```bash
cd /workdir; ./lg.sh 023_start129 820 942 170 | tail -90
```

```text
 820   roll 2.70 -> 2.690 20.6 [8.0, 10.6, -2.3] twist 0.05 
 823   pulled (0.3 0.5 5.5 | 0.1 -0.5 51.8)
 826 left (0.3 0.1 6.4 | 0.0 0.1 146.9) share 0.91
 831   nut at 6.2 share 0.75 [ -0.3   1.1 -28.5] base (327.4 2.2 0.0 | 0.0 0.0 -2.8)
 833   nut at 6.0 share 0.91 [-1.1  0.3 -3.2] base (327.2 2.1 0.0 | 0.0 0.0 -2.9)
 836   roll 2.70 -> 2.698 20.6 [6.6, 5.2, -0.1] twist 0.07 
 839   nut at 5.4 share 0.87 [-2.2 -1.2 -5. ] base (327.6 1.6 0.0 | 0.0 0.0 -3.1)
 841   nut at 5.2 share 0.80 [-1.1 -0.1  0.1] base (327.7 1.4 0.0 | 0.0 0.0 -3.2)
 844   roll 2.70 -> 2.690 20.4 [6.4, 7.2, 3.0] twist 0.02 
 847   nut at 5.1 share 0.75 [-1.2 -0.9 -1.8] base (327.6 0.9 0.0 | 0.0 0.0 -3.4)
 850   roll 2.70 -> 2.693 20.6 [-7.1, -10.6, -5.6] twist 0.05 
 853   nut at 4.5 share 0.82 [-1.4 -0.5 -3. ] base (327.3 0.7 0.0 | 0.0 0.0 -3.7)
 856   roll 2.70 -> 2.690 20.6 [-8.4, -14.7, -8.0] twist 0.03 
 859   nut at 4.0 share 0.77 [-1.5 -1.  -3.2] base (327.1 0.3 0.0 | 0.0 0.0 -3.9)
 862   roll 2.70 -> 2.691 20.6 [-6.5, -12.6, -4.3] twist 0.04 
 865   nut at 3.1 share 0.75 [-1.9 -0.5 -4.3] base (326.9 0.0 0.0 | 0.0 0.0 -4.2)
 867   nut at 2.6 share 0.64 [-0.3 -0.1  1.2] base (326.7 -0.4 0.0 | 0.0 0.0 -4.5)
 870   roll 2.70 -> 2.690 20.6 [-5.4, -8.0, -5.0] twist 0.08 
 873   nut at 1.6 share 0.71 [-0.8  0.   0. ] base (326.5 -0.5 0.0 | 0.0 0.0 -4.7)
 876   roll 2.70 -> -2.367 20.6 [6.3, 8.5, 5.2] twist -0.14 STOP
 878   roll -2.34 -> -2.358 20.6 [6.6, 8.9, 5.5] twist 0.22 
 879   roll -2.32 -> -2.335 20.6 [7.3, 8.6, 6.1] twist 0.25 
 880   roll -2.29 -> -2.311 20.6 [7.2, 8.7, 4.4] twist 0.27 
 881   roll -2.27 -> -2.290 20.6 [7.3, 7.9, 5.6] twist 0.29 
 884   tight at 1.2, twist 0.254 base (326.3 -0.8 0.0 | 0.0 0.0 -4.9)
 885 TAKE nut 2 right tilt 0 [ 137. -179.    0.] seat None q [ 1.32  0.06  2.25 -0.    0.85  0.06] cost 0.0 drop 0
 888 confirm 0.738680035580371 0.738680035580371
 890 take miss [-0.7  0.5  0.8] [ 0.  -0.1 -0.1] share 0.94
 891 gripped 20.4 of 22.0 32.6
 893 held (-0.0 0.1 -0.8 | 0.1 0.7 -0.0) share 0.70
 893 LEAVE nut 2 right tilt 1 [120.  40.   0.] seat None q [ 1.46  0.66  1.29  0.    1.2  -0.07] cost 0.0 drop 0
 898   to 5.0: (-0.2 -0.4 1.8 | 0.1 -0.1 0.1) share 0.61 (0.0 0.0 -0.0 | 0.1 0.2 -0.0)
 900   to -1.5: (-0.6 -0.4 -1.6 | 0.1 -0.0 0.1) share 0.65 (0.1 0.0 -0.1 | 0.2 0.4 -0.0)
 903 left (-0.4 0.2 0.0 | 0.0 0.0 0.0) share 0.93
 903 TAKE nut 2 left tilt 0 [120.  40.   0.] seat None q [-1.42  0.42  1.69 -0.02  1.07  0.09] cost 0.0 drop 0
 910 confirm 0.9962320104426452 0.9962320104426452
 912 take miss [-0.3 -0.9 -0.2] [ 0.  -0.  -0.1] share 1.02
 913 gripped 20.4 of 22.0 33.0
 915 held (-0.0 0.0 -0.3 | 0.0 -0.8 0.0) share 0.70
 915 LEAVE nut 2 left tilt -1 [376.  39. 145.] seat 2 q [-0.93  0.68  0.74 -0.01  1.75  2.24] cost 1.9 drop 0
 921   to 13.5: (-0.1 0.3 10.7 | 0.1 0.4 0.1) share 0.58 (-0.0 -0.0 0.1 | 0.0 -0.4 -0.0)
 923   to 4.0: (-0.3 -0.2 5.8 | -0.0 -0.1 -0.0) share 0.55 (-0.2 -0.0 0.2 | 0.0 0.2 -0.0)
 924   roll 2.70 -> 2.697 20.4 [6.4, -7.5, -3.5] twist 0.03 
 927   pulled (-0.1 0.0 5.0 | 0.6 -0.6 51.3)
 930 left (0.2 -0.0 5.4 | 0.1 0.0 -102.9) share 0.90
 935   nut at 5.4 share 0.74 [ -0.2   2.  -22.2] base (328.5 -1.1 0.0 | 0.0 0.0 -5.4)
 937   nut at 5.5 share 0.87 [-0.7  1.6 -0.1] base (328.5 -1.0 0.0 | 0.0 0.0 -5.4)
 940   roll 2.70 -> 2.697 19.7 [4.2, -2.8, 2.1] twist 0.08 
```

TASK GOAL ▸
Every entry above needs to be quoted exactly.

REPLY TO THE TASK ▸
```bash
cd /workdir; ./lg.sh 023_start129 820 942 170 | tail -90
```

```text
 820   roll 2.70 -> 2.690 20.6 [8.0, 10.6, -2.3] twist 0.05 
 823   pulled (0.3 0.5 5.5 | 0.1 -0.5 51.8)
 826 left (0.3 0.1 6.4 | 0.0 0.1 146.9) share 0.91
 831   nut at 6.2 share 0.75 [ -0.3   1.1 -28.5] base (327.4 2.2 0.0 | 0.0 0.0 -2.8)
 833   nut at 6.0 share 0.91 [-1.1  0.3 -3.2] base (327.2 2.1 0.0 | 0.0 0.0 -2.9)
 836   roll 2.70 -> 2.698 20.6 [6.6, 5.2, -0.1] twist 0.07 
 839   nut at 5.4 share 0.87 [-2.2 -1.2 -5. ] base (327.6 1.6 0.0 | 0.0 0.0 -3.1)
 841   nut at 5.2 share 0.80 [-1.1 -0.1  0.1] base (327.7 1.4 0.0 | 0.0 0.0 -3.2)
 844   roll 2.70 -> 2.690 20.4 [6.4, 7.2, 3.0] twist 0.02 
 847   nut at 5.1 share 0.75 [-1.2 -0.9 -1.8] base (327.6 0.9 0.0 | 0.0 0.0 -3.4)
 850   roll 2.70 -> 2.693 20.6 [-7.1, -10.6, -5.6] twist 0.05 
 853   nut at 4.5 share 0.82 [-1.4 -0.5 -3. ] base (327.3 0.7 0.0 | 0.0 0.0 -3.7)
 856   roll 2.70 -> 2.690 20.6 [-8.4, -14.7, -8.0] twist 0.03 
 859   nut at 4.0 share 0.77 [-1.5 -1.  -3.2] base (327.1 0.3 0.0 | 0.0 0.0 -3.9)
 862   roll 2.70 -> 2.691 20.6 [-6.5, -12.6, -4.3] twist 0.04 
 865   nut at 3.1 share 0.75 [-1.9 -0.5 -4.3] base (326.9 0.0 0.0 | 0.0 0.0 -4.2)
 867   nut at 2.6 share 0.64 [-0.3 -0.1  1.2] base (326.7 -0.4 0.0 | 0.0 0.0 -4.5)
 870   roll 2.70 -> 2.690 20.6 [-5.4, -8.0, -5.0] twist 0.08 
 873   nut at 1.6 share 0.71 [-0.8  0.   0. ] base (326.5 -0.5 0.0 | 0.0 0.0 -4.7)
 876   roll 2.70 -> -2.367 20.6 [6.3, 8.5, 5.2] twist -0.14 STOP
 878   roll -2.34 -> -2.358 20.6 [6.6, 8.9, 5.5] twist 0.22 
 879   roll -2.32 -> -2.335 20.6 [7.3, 8.6, 6.1] twist 0.25 
 880   roll -2.29 -> -2.311 20.6 [7.2, 8.7, 4.4] twist 0.27 
 881   roll -2.27 -> -2.290 20.6 [7.3, 7.9, 5.6] twist 0.29 
 884   tight at 1.2, twist 0.254 base (326.3 -0.8 0.0 | 0.0 0.0 -4.9)
 885 TAKE nut 2 right tilt 0 [ 137. -179.    0.] seat None q [ 1.32  0.06  2.25 -0.    0.85  0.06] cost 0.0 drop 0
 888 confirm 0.738680035580371 0.738680035580371
 890 take miss [-0.7  0.5  0.8] [ 0.  -0.1 -0.1] share 0.94
 891 gripped 20.4 of 22.0 32.6
 893 held (-0.0 0.1 -0.8 | 0.1 0.7 -0.0) share 0.70
 893 LEAVE nut 2 right tilt 1 [120.  40.   0.] seat None q [ 1.46  0.66  1.29  0.    1.2  -0.07] cost 0.0 drop 0
 898   to 5.0: (-0.2 -0.4 1.8 | 0.1 -0.1 0.1) share 0.61 (0.0 0.0 -0.0 | 0.1 0.2 -0.0)
 900   to -1.5: (-0.6 -0.4 -1.6 | 0.1 -0.0 0.1) share 0.65 (0.1 0.0 -0.1 | 0.2 0.4 -0.0)
 903 left (-0.4 0.2 0.0 | 0.0 0.0 0.0) share 0.93
 903 TAKE nut 2 left tilt 0 [120.  40.   0.] seat None q [-1.42  0.42  1.69 -0.02  1.07  0.09] cost 0.0 drop 0
 910 confirm 0.9962320104426452 0.9962320104426452
 912 take miss [-0.3 -0.9 -0.2] [ 0.  -0.  -0.1] share 1.02
 913 gripped 20.4 of 22.0 33.0
 915 held (-0.0 0.0 -0.3 | 0.0 -0.8 0.0) share 0.70
 915 LEAVE nut 2 left tilt -1 [376.  39. 145.] seat 2 q [-0.93  0.68  0.74 -0.01  1.75  2.24] cost 1.9 drop 0
 921   to 13.5: (-0.1 0.3 10.7 | 0.1 0.4 0.1) share 0.58 (-0.0 -0.0 0.1 | 0.0 -0.4 -0.0)
 923   to 4.0: (-0.3 -0.2 5.8 | -0.0 -0.1 -0.0) share 0.55 (-0.2 -0.0 0.2 | 0.0 0.2 -0.0)
 924   roll 2.70 -> 2.697 20.4 [6.4, -7.5, -3.5] twist 0.03 
 927   pulled (-0.1 0.0 5.0 | 0.6 -0.6 51.3)
 930 left (0.2 -0.0 5.4 | 0.1 0.0 -102.9) share 0.90
 935   nut at 5.4 share 0.74 [ -0.2   2.  -22.2] base (328.5 -1.1 0.0 | 0.0 0.0 -5.4)
 937   nut at 5.5 share 0.87 [-0.7  1.6 -0.1] base (328.5 -1.0 0.0 | 0.0 0.0 -5.4)
 940   roll 2.70 -> 2.697 19.7 [4.2, -2.8, 2.1] twist 0.08 
```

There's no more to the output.